Wesley Vale was a pretty clear cut example and that was 35 years ago now. All that fuss about dioxin, conveniently ignoring that (1) identified dioxin sources in metropolitan Sydney were more than 100 times higher than would've been produced by this project in Tasmania and (2) it would've reduced pollution in Tas by replacing a much older facility. Also conveniently ignored were sources an order of magnitude higher within Tasmania strangely enough.

All about votes in the big cities. Nothing more, nothing less. All that's changed is the projects and the location of them but it's the same old trick. Sacrifice some major project in a small area that most have never been to in order to appease those living in the inner metropolitan area of the big cities who know nothing about it other than what activists have told them via the media.

It's exactly what's fuelled the divide in Australia as can be clearly seen looking at the results of recent elections. The divide which, perhaps ironically, has made real progress on the environment nigh on impossible. If it wasn't for that divide and distrust, it'd be a lot easier to reconcile all this and get everyone on the same page to actually do something about environmental problems.

Politically and economically, it's another thing that's all very much like circa the tail end of the 1980's.

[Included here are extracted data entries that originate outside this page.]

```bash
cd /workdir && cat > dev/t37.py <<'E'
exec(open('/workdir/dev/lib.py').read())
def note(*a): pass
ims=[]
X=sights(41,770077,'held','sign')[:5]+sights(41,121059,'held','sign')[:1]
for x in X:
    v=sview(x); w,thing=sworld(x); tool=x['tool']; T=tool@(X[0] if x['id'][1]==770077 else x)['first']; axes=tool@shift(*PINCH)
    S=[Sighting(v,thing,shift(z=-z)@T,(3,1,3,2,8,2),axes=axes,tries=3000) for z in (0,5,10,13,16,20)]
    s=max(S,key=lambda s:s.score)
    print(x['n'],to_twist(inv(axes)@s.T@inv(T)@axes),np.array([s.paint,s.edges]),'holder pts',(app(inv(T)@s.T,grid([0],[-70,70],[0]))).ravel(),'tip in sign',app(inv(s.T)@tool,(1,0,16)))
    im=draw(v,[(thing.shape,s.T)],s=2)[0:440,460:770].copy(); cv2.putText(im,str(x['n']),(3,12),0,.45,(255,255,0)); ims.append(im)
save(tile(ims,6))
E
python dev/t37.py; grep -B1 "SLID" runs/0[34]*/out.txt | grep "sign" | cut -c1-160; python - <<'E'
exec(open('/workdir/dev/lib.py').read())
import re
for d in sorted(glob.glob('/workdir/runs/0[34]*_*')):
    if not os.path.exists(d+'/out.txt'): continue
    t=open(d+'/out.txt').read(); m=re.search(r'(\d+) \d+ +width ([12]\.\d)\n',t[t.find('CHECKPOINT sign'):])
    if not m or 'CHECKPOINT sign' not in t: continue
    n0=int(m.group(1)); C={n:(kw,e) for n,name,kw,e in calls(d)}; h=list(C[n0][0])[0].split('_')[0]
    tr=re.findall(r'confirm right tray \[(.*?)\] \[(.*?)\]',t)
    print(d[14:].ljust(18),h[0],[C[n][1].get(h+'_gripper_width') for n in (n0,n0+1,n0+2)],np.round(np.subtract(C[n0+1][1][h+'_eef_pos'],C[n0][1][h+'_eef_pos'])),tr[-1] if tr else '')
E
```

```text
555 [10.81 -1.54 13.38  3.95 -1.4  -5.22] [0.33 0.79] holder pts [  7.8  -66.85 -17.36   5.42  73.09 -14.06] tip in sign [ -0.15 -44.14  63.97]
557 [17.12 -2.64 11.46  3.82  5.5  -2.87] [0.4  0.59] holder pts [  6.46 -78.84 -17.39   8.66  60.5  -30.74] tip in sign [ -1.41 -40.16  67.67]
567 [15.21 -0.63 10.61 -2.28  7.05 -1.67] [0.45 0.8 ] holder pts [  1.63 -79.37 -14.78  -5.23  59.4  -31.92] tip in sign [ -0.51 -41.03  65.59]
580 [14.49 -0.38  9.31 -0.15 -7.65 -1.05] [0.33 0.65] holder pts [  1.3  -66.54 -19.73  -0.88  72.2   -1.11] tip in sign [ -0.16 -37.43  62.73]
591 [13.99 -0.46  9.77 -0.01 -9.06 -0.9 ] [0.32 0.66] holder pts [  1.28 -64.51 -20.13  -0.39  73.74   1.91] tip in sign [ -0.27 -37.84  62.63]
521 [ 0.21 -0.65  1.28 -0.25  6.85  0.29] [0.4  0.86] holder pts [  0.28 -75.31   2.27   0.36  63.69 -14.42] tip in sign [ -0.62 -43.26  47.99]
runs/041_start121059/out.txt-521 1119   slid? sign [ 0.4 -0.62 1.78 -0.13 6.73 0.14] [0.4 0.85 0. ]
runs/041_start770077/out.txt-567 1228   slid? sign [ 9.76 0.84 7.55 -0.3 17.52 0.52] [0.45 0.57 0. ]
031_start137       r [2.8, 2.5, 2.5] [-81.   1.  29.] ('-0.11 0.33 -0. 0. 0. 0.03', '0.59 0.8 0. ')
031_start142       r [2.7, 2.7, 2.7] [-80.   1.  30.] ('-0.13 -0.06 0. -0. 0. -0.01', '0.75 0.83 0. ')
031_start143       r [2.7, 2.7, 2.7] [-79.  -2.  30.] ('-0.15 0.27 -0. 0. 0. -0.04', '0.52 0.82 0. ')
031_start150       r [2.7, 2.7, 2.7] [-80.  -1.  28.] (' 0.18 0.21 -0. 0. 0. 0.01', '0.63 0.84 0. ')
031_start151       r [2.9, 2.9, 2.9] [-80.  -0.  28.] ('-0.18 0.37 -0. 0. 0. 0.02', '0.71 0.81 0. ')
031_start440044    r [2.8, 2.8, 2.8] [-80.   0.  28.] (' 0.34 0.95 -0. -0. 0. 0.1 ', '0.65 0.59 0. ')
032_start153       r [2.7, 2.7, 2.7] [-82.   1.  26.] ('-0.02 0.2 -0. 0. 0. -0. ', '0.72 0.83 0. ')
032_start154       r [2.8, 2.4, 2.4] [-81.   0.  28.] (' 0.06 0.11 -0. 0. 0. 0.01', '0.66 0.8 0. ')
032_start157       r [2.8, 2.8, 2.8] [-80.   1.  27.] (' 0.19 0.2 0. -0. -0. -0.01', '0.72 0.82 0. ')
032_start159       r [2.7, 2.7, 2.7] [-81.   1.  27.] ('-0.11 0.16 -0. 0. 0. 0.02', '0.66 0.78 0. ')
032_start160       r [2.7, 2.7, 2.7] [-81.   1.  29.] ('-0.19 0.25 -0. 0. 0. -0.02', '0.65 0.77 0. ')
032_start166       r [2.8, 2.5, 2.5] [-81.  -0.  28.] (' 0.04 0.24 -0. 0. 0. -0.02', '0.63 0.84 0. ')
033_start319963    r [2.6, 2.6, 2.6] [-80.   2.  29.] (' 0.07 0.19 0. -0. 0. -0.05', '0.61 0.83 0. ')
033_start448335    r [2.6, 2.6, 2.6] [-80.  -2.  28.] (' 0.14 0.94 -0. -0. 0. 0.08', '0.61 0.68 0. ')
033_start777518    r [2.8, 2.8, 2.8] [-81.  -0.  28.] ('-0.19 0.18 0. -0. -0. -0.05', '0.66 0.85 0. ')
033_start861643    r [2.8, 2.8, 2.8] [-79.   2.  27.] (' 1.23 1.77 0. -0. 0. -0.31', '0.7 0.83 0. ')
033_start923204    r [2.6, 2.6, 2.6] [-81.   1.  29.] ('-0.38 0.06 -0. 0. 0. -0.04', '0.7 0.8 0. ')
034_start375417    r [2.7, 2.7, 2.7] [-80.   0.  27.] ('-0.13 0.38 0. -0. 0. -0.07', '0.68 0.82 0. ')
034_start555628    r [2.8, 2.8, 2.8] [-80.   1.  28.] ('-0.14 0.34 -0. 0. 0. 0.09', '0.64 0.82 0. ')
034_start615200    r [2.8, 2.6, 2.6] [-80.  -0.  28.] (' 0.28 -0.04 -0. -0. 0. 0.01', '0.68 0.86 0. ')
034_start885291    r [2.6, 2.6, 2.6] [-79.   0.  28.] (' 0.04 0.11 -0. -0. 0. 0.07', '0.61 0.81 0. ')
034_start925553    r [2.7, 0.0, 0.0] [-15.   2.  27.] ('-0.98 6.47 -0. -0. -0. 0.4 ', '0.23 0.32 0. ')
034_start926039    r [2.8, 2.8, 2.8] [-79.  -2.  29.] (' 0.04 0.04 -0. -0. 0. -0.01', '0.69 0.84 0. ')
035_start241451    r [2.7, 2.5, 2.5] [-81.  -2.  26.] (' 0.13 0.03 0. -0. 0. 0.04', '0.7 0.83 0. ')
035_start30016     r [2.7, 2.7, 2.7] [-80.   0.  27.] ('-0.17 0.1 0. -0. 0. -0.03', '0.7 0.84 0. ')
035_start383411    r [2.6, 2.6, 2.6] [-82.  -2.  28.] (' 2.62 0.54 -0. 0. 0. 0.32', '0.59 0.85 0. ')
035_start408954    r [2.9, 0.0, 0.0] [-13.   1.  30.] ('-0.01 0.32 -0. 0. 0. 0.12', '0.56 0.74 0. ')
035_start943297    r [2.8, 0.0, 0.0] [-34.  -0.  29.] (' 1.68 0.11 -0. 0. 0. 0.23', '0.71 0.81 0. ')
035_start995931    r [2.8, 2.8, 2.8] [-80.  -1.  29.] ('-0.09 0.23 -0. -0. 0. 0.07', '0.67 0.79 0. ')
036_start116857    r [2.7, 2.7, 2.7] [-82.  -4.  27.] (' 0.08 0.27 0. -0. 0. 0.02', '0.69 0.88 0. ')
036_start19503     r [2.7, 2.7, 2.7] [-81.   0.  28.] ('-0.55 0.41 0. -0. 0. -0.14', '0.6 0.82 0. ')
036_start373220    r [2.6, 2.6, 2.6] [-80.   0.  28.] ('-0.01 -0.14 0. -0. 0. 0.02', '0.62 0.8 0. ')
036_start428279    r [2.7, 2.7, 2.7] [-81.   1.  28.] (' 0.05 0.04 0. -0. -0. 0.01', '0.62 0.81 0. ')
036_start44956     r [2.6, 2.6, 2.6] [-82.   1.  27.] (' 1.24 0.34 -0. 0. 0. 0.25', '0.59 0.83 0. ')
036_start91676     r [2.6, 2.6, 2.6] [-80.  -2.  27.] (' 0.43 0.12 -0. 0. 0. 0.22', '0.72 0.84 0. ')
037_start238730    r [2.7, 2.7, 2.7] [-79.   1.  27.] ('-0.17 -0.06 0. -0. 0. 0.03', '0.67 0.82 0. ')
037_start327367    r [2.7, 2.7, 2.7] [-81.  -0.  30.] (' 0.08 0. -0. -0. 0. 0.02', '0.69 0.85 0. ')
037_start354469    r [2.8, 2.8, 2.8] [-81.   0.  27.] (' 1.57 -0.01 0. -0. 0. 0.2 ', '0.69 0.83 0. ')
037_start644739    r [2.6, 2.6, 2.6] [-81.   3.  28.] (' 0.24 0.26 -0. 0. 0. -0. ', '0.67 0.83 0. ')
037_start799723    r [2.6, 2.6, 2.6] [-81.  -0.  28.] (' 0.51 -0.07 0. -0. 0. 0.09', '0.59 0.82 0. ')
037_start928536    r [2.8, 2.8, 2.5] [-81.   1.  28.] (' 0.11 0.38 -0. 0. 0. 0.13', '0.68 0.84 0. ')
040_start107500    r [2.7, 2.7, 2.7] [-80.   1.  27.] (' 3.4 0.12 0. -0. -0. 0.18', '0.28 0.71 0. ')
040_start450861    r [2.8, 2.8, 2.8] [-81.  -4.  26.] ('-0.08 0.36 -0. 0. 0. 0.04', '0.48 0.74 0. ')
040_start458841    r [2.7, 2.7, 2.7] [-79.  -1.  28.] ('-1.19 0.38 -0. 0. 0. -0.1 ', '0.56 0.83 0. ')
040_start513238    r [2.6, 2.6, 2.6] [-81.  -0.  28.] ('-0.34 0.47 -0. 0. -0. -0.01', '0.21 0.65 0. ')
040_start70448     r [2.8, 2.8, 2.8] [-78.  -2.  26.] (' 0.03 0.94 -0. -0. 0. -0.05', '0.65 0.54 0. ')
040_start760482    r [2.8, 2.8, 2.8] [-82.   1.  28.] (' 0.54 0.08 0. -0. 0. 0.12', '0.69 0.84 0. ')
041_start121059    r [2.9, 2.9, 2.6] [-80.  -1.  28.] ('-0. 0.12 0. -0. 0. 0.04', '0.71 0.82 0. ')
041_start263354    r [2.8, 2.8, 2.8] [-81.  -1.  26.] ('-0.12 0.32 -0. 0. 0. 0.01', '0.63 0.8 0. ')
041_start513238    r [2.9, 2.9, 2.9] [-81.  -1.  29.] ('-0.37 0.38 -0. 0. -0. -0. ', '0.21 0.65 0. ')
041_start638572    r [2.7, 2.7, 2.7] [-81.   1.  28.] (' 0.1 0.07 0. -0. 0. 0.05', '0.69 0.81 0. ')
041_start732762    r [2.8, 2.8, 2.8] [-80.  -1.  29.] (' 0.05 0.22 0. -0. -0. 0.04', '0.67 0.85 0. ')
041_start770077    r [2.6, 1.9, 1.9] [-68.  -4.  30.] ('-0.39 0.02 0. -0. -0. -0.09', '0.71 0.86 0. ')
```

To the extent Albanese is Hawke-like, Pilbersek is his Keating, one of the few politicians who isn't a party leader to achieve household name status and make major decisions. Likely it will end much the same way.

History's not quite repeating but it sure seems to be rhyming.

Now if politicians really cared about climate as an issue well they wouldn't be using it as a political tool and in doing so making real progress ever more difficult. For that I blame all of them from one end of the spectrum to the other, they're all playing games.